3. Calculate the net force in the horizontal direction:
Net force (F_net) = F_hor - F_friction

F_net = 148.542 N - 176.4 N
F_net ≈ -27.858 N

The negative sign indicates that the net force is acting in the opposite direction of the applied force.

4. Calculate the acceleration of the box:
Using Newton's second law of motion: F_net = m * a

-27.858 N = 40 kg * a

a = -27.858 N / 40 kg
a ≈ -0.69645 m/s²

The negative sign indicates that the box is decelerating or moving in the opposite direction of the applied force. Therefore, the acceleration of the box is approximately -0.69645 m/s².

To find the acceleration of the box, we can use Newton's second law of motion, which states that the acceleration of an object is directly proportional to the net force acting on it and inversely proportional to its mass.

Let's break down the forces acting on the box:

1. Applied force (F_applied): The force the clerk applies to move the box with a magnitude of 173.0 N at an angle of 31° with the horizontal.

2. Force of gravity (F_gravity): The weight of the box due to the gravitational force pulling it downward. This force can be calculated as the product of the mass (m) of the box and the acceleration due to gravity (g ≈ 9.8 m/s²).

3. Force of friction (F_friction): The frictional force between the box and the floor.

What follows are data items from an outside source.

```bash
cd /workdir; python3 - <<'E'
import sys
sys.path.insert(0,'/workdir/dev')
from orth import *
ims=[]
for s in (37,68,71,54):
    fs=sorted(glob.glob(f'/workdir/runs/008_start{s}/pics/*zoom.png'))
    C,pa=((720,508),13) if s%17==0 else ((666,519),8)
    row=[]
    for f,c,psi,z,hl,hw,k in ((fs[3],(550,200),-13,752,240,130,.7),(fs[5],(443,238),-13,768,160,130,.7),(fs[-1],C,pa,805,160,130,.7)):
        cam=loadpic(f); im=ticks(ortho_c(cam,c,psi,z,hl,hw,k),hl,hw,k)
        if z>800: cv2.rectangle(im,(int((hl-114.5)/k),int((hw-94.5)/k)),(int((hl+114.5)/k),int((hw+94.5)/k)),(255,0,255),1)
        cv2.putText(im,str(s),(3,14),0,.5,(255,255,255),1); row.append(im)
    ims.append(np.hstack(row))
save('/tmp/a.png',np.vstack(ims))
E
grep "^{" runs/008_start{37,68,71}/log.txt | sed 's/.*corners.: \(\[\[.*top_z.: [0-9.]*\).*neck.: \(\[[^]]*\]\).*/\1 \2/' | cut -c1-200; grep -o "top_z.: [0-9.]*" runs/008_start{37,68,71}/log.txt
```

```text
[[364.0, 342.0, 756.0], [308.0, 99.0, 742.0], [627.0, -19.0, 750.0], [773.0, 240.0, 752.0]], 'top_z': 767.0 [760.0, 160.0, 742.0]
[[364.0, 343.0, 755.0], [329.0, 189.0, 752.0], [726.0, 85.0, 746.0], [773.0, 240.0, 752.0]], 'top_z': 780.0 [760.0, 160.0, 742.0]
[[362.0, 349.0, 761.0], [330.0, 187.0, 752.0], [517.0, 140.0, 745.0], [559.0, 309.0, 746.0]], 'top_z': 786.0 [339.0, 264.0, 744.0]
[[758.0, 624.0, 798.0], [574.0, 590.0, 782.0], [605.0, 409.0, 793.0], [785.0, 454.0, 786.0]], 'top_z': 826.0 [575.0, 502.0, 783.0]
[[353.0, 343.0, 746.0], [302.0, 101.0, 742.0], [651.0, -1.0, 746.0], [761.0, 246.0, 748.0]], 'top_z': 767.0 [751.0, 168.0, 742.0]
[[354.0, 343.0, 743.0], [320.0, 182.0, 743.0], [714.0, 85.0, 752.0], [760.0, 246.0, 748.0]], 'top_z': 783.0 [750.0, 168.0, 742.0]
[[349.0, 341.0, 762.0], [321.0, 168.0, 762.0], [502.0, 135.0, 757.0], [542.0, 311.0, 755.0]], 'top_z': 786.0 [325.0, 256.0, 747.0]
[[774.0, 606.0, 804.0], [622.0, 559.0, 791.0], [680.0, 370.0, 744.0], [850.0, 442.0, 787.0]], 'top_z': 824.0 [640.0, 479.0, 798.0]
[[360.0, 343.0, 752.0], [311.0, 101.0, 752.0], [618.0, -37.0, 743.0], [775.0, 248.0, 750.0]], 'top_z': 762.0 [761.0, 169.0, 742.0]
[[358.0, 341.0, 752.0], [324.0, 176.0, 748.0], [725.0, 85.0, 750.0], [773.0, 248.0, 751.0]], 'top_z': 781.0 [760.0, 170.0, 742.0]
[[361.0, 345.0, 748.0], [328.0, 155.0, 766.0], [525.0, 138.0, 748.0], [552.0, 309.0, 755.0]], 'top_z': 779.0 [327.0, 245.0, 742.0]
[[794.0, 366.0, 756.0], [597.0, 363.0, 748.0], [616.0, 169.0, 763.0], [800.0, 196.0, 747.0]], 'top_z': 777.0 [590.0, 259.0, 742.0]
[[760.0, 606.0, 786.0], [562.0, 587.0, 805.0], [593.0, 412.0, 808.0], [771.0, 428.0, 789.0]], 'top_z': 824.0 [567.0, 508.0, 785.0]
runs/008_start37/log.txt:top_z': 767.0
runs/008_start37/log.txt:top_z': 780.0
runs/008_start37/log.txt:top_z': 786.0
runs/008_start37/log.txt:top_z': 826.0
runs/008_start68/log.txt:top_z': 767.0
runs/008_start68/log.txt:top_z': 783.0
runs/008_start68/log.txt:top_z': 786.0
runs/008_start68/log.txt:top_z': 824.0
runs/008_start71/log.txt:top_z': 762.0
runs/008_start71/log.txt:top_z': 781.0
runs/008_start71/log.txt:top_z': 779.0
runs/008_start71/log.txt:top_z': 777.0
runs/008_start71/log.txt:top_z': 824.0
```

This force opposes the motion and can be calculated as the product of the coefficient of kinetic friction (μ_k) and the normal force (F_normal), where F_normal is the force exerted by the box on the floor perpendicular to the surface.

Now, let's determine the different forces and find the acceleration of the box.

1. Resolve the applied force into its horizontal and vertical components:
F_applied_horizontal = F_applied * cos(31°)
F_applied_vertical = F_applied * sin(31°)

2. Determine the force of gravity:
F_gravity = m * g

3. Determine the normal force:
F_normal = F_gravity = m * g

4. Calculate the force of friction:
F_friction = μ_k * F_normal

5. Calculate the net horizontal force (F_net_horizontal):
F_net_horizontal = F_applied_horizontal - F_friction

6. Use Newton's second law to find the acceleration (a) of the box:
F_net_horizontal = m * a

Now, substitute the known values into the equations and solve for the acceleration:

F_applied_horizontal = 173.0 N * cos(31°) ≈ 146.391 N
F_applied_vertical = 173.0 N * sin(31°) ≈ 88.508 N
F_gravity = 40 kg * 9.8 m/s² ≈ 392 N
F_normal = F_gravity = 392 N
F_friction = 0.45 * 392 N ≈ 176.4 N
F_net_horizontal = 146.391 N - 176.4 N ≈ -30.009 N
m = 40 kg

Using F_net_horizontal = m * a:
-30.009 N = 40 kg * a

Divide both sides by 40 kg to solve for a:
a ≈ -0.750 N/kg

The negative sign indicates that the box is decelerating or moving in the opposite direction to the applied force. The magnitude of acceleration is approximately 0.750 m/s².